Наконец он отпустил индийца и лег в постель. Голова его горела, а быстрое биение сердца мешало заснуть. Эпагатос и Адвент последовали по знаку индийца за ним, в боковую комнату, потушив лампу. Каракалла остался один в темноте. В ожидании сна он вытянулся, но ему не хотелось спать, как днем.
Он принужден был думать о случившемся. Даже его врач, думал он, не может отрицать, что это было его обязанностью, как человека и императора, подвергнуть строжайшему наказанию этот город, заставить его почувствовать его карающую руку; однако же он начинал чувствовать преступность того, что произошло. Он желал бы поговорить обо всем этом с кем-нибудь другим. Но Филострат, единственный человек, который понимал его, был далеко: он послал его к матери. И для какой цели? Чтобы сообщать ей, что он нашел себе супругу по сердцу и чтобы расположить сердце матери к его избраннице.
При этой мысли кровь закипала в нем от стыда и злости. Его избранница нарушила верность к нему еще до свадьбы.
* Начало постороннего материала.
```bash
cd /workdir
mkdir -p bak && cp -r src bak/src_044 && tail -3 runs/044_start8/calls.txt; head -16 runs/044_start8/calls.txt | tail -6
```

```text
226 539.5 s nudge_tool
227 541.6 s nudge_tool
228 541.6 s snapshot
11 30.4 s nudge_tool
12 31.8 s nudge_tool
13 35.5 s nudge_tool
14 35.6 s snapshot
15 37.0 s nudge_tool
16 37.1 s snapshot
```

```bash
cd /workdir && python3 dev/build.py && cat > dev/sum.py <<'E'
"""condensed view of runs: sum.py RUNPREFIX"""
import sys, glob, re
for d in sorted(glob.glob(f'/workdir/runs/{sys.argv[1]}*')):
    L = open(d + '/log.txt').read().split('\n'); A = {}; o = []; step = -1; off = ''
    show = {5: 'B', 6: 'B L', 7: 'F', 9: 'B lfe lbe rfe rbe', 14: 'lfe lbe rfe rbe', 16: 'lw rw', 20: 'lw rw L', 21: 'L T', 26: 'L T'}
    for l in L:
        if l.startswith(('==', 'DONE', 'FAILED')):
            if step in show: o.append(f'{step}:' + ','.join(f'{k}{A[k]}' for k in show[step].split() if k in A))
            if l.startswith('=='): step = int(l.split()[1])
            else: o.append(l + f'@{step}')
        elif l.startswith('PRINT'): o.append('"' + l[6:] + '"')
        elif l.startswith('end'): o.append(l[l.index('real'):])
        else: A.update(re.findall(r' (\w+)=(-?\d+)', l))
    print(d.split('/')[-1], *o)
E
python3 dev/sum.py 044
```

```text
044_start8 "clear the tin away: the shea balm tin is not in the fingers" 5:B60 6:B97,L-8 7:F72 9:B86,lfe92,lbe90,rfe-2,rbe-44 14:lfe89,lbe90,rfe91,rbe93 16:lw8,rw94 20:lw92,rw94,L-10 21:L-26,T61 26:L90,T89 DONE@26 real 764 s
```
Она убежала от его объятий навсегда; он теперь знал, что ее постигла смерть.
Он охотно послал бы какую-нибудь галеру вслед за Филостратом, чтобы вернуть его в Александрию, но корабль, на котором отплыл философ, принадлежал к числу самых быстроходных судов императорского флота, и так как он притом далеко был впереди, то его едва ли можно догнать.
Итак, философ через несколько дней должен встретиться с матерью, и он лучше, чем кто-нибудь, сумеет изобразить красоту и достоинства Мелиссы блестящими красками. В этом не было никакого сомнения.
Но гордая Юлия будет едва ли расположена принять дочь резчика в качестве своей дочери, мало того, она вообще не желала, чтобы он женился во второй раз.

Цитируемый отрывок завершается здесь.